Dopo il pesante 31–6 a Cleveland, i Miami Dolphins sono 1–6 e il c.t. Mike McDaniel è finito nella hot seat: Tua Tagovailoa sostituito nel quarto periodo da Quinn Ewers, attacco in tilt e pressioni crescenti sulla guida tecnica.
Domenica è andata in scena la fotografia della crisi. A Cleveland, i Dolphins hanno generato appena 219 yard e 1/13 su terzi down; Tua ha chiuso con 12/?? per 100 yard, 3 intercetti e panchina nel finale, mentre McDaniel nel post-gara ha parlato di “errori auto-inflitti” e della necessità di “unità e accountability”. Il record scivola a 1–6 e la narrativa vira: non più “progetto brillante”, ma lotta per salvare la stagione e, forse, incarichi.

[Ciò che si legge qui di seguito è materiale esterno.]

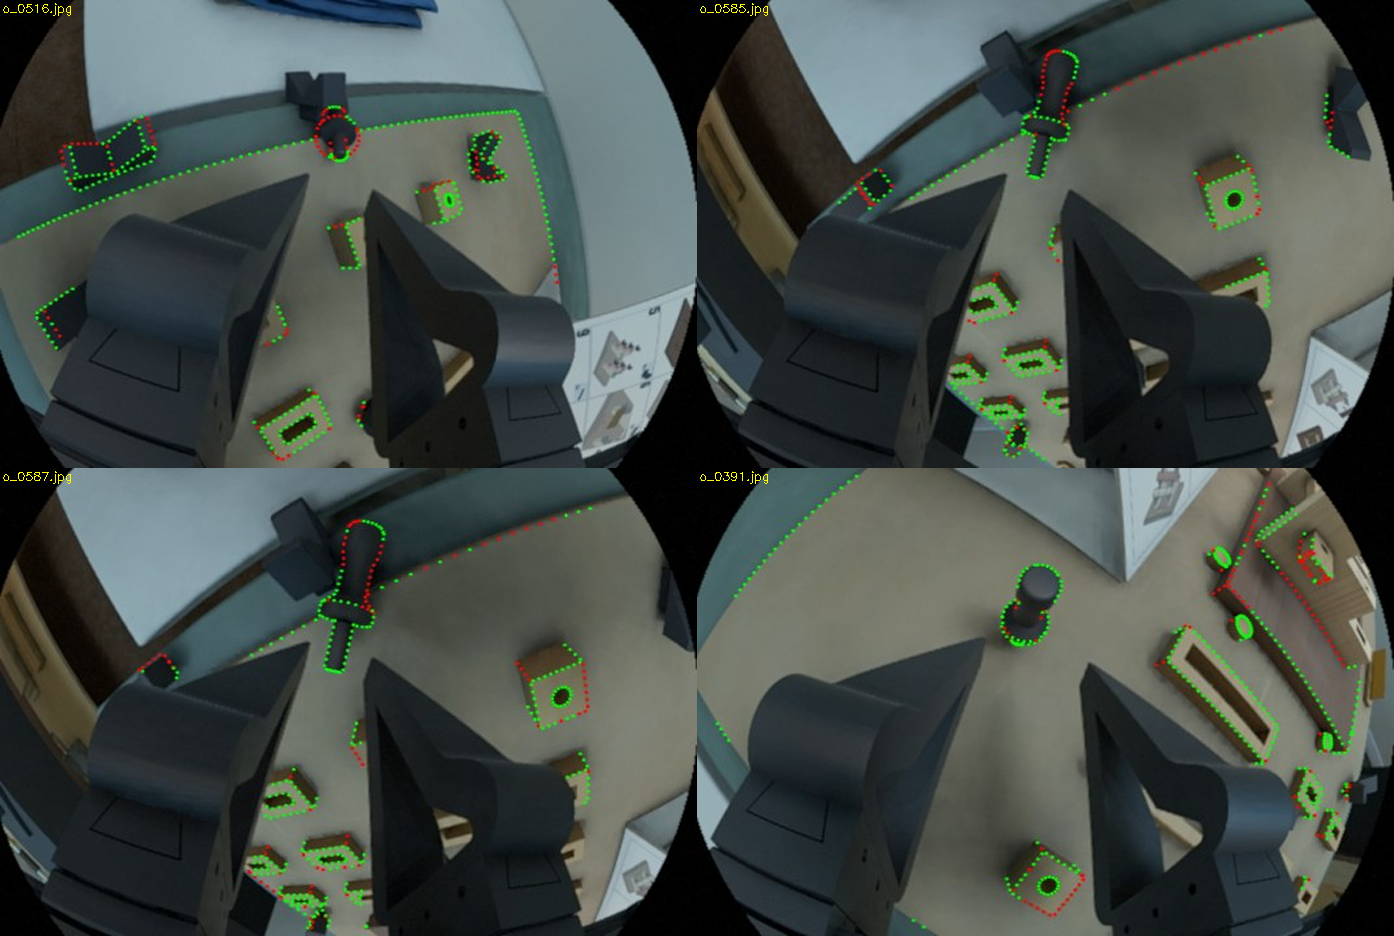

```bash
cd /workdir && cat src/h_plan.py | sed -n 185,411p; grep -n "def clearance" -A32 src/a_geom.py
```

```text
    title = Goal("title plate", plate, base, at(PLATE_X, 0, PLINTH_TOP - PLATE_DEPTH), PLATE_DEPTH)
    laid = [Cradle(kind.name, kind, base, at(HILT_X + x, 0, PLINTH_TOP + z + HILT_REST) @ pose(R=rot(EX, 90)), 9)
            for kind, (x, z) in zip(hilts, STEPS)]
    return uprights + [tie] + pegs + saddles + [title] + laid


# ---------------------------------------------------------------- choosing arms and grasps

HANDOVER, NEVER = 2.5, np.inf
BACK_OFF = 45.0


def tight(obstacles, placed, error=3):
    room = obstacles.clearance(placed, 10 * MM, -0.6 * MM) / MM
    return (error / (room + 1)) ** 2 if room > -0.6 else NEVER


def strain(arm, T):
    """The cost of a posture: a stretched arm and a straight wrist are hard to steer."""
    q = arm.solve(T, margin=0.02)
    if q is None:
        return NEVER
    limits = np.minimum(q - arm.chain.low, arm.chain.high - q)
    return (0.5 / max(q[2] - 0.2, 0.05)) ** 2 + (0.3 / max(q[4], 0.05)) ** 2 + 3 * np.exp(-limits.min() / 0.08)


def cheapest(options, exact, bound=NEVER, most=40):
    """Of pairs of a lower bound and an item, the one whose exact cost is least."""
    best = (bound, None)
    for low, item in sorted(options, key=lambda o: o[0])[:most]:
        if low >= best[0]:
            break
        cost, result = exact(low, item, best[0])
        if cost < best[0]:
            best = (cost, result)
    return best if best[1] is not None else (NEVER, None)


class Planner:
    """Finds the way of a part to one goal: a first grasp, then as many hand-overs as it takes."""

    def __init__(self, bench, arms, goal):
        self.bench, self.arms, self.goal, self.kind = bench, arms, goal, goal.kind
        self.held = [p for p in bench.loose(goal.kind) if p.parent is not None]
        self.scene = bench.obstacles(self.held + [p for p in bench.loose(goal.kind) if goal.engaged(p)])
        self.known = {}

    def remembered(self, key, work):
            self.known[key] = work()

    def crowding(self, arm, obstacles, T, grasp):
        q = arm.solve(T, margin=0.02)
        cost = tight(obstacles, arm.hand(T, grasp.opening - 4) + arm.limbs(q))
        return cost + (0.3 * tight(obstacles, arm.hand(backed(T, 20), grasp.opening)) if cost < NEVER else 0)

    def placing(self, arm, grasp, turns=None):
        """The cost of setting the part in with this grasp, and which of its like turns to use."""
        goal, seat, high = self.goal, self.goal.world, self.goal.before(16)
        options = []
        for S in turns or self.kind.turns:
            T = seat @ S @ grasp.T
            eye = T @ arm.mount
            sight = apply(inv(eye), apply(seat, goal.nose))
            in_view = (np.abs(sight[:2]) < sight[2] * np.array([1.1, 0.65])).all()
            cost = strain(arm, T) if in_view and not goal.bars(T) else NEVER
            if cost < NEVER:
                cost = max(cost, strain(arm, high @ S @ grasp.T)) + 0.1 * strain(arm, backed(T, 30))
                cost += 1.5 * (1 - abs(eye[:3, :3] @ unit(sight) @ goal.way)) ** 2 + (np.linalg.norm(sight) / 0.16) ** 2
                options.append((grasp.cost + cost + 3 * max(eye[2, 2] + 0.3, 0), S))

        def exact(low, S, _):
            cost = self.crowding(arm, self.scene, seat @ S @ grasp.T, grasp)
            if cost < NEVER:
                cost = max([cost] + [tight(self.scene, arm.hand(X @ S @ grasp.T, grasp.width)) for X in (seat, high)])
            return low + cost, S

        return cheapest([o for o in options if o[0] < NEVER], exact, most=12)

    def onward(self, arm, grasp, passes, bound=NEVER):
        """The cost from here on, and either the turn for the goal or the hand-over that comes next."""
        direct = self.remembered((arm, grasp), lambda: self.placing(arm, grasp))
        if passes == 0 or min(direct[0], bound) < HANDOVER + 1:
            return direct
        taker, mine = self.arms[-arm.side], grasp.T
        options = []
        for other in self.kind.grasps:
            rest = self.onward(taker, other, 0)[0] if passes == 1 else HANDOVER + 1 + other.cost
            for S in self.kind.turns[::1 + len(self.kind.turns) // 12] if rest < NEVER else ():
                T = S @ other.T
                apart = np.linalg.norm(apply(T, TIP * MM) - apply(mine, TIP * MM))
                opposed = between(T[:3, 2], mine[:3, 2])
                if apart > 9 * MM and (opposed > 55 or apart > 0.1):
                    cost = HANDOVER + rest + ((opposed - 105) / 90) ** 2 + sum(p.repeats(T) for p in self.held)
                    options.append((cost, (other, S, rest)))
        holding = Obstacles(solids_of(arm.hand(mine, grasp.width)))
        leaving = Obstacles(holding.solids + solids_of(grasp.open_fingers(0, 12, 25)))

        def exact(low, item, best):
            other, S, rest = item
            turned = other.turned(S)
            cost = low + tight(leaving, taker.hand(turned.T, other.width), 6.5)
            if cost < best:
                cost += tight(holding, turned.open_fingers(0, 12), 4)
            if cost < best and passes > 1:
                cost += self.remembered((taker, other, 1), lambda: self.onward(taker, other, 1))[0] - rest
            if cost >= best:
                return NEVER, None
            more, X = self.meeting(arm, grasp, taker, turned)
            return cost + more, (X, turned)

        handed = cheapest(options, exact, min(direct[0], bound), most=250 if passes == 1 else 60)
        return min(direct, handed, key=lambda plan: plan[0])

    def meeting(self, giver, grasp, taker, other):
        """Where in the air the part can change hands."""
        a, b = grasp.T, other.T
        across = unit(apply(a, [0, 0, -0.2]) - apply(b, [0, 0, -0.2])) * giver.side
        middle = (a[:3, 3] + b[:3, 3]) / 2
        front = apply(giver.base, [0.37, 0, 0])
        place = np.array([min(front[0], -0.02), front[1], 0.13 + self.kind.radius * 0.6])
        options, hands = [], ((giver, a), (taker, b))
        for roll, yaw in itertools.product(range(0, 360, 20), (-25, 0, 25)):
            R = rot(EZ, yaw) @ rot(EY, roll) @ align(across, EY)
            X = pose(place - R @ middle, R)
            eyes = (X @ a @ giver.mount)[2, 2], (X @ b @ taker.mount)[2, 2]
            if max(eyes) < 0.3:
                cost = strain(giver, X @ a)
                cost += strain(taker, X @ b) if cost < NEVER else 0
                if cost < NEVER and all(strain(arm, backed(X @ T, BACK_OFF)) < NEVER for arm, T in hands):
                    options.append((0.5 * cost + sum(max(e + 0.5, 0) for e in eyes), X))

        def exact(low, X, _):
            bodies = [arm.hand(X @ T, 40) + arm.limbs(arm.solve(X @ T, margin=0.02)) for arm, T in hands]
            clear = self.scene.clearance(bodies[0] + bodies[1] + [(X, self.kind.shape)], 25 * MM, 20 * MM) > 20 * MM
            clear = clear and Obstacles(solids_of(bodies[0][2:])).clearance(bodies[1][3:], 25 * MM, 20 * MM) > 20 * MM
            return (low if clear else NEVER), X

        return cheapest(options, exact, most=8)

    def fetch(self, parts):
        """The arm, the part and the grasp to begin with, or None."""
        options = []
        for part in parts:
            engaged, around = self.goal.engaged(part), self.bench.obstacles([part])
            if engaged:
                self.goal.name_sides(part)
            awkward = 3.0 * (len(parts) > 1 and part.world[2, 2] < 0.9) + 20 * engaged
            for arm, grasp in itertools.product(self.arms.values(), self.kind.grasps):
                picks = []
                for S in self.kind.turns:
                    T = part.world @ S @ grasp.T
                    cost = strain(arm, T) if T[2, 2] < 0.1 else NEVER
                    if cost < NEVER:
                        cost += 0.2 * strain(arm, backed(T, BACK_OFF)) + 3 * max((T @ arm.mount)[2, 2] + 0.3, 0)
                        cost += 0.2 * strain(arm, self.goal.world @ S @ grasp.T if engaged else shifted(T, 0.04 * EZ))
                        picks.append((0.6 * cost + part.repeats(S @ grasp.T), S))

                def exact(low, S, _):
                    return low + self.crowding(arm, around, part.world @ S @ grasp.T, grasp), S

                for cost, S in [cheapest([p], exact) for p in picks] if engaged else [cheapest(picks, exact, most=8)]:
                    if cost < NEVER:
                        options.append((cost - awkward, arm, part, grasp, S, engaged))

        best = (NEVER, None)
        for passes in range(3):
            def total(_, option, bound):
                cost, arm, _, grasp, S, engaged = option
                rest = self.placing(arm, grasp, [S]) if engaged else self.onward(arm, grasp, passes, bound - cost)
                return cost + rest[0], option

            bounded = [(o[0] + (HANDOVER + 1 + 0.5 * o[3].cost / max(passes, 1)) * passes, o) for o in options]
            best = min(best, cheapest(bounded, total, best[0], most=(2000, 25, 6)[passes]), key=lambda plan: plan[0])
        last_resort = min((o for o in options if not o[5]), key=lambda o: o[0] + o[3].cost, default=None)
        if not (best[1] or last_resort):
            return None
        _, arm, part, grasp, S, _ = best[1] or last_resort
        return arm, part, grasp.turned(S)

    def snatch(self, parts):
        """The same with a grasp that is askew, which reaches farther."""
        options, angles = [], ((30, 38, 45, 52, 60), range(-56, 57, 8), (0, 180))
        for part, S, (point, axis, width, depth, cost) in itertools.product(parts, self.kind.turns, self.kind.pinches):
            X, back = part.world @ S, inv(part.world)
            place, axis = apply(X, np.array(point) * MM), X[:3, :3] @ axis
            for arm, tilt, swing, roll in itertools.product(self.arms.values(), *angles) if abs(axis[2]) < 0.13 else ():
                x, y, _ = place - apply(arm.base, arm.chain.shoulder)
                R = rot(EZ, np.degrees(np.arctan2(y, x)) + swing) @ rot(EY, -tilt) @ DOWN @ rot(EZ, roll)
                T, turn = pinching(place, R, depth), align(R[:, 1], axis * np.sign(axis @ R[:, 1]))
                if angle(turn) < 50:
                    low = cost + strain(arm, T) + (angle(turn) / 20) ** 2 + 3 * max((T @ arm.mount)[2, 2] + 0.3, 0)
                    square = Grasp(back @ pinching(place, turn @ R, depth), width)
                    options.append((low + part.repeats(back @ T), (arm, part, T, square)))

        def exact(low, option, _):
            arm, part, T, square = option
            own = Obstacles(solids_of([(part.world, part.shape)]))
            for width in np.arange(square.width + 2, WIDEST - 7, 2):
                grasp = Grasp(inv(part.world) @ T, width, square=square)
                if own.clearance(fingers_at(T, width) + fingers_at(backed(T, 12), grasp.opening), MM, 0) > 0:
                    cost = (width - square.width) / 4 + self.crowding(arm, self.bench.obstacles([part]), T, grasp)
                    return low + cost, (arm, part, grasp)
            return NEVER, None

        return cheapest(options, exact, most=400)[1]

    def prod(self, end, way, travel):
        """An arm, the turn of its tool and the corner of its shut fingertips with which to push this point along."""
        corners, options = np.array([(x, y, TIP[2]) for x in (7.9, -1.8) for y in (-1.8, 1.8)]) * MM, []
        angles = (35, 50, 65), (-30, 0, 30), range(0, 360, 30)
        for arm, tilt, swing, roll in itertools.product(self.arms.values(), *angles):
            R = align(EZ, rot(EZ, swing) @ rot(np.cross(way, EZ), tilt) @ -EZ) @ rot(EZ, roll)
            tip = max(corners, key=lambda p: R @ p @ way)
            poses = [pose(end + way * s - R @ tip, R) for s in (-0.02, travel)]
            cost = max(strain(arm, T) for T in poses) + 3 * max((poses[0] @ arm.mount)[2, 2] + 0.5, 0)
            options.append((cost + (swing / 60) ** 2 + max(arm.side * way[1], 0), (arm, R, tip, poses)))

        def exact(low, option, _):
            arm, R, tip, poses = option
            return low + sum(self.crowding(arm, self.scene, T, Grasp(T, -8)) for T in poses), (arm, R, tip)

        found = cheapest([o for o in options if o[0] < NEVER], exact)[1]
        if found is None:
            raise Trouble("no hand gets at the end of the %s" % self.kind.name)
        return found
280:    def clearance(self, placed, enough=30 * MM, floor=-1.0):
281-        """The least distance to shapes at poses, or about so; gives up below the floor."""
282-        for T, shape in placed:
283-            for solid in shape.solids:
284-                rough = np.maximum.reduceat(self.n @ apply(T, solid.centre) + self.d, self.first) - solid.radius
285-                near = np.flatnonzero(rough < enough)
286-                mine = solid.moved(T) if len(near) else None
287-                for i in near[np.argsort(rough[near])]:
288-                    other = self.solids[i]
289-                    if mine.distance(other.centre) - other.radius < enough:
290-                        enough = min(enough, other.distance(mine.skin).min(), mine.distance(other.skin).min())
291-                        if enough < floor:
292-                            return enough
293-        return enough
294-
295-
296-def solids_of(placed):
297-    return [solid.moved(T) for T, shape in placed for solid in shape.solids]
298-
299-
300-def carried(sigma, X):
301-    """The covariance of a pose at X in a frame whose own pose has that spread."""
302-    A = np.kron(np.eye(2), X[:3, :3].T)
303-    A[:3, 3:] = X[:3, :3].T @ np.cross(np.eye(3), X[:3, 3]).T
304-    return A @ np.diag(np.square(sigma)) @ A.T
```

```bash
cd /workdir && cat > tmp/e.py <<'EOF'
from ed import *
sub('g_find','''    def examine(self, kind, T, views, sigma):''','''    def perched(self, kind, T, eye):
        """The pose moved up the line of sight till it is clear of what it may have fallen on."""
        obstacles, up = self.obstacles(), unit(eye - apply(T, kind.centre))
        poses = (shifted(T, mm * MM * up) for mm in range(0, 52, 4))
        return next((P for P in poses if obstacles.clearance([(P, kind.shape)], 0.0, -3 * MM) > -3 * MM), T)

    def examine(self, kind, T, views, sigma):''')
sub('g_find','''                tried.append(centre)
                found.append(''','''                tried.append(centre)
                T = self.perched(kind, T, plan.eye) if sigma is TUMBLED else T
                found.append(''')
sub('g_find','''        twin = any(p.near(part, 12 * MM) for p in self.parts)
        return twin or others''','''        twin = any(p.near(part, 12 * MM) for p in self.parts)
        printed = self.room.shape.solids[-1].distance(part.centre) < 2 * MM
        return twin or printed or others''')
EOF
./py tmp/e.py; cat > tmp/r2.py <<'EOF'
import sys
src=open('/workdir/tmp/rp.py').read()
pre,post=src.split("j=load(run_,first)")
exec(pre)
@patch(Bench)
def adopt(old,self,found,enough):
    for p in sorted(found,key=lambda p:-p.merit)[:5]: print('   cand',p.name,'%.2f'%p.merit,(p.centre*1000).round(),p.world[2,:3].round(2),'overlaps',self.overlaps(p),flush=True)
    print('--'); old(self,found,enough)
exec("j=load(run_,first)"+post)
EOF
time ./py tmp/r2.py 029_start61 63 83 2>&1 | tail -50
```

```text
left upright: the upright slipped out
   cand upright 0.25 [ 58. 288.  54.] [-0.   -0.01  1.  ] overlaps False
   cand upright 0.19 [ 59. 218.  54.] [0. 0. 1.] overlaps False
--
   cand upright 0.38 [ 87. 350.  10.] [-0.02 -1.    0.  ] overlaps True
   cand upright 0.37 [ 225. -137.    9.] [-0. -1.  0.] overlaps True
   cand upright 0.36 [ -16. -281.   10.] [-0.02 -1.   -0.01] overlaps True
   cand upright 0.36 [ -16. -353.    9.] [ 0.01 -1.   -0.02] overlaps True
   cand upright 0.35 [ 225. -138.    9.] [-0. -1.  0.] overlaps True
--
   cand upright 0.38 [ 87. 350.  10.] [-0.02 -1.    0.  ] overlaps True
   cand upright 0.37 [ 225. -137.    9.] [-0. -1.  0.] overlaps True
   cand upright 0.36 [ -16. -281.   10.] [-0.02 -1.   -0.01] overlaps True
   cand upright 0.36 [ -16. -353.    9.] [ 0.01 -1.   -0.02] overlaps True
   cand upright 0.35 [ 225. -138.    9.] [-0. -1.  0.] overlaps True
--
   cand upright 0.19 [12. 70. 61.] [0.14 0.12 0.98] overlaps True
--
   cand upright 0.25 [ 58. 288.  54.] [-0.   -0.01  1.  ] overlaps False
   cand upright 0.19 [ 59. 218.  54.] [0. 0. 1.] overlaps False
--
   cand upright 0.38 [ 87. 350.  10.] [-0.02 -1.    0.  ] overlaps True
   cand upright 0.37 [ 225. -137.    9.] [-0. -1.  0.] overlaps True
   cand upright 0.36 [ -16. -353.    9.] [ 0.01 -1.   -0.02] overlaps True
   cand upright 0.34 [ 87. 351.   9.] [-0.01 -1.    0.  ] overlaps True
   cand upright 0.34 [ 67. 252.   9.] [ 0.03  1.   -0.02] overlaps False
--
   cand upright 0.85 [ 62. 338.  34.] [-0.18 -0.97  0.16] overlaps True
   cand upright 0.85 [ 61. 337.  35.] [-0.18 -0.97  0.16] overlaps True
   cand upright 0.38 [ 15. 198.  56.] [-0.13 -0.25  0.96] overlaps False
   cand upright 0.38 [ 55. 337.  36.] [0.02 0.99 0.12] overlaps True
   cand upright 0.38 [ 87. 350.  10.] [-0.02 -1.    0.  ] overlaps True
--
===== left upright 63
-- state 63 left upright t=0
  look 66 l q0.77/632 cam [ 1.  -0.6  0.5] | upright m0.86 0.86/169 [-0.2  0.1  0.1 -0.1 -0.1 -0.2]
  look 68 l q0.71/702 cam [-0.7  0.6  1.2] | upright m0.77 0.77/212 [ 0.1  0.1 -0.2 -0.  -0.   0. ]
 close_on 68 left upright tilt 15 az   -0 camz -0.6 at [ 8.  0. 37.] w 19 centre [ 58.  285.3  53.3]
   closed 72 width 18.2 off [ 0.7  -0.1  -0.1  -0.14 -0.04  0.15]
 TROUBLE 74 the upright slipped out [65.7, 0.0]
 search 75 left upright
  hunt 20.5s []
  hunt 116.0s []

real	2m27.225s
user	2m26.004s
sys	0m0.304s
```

Perché l’attacco si è inceppato
L’impianto di McDaniel — motion pre-snap, spacing verticale, RPO e play-action — vive sulla precisione dei dettagli. Quando calano timing e protezioni, l’intero castello balla: a Cleveland sono arrivate 4 palle perse (3 INT + 1 fumble non perso), short field regalati e 21 punti Browns nati dai turnover. Il dato dei terzi down (1/13) racconta l’incapacità di restare “on schedule”. McDaniel ha ammesso che il problema è sistemico, non del singolo drive.
Tua, la panchina e il caso-QB
La panchina di Tagovailoa nel 4° quarto ha aperto il dibattito. McDaniel ha risposto che il focus è sulla squadra, non sul proprio posto; altri media USA parlano esplicitamente di job security in discussione, vista la classifica e l’involuzione dell’attacco. La linea ufficiale è “testa bassa” verso Falcons (Week 8) e Ravens nel Thursday Night successivo: una settimana corta che può diventare spartiacque.
Le tre chiavi (per rialzarsi)
- Protezione: blitz-pickup e slide protection migliori per ridare a Tua le letture in rhythm;
- Early downs: correre efficiente su 1°/2° down per evitare 3&long;
- Discipline: tagliare penalità e turnover che uccidono drive e campo.
Nel frattempo, lo spogliatoio chiede risposte rapide: 1–6 a ottobre non lascia molto margine d’errore.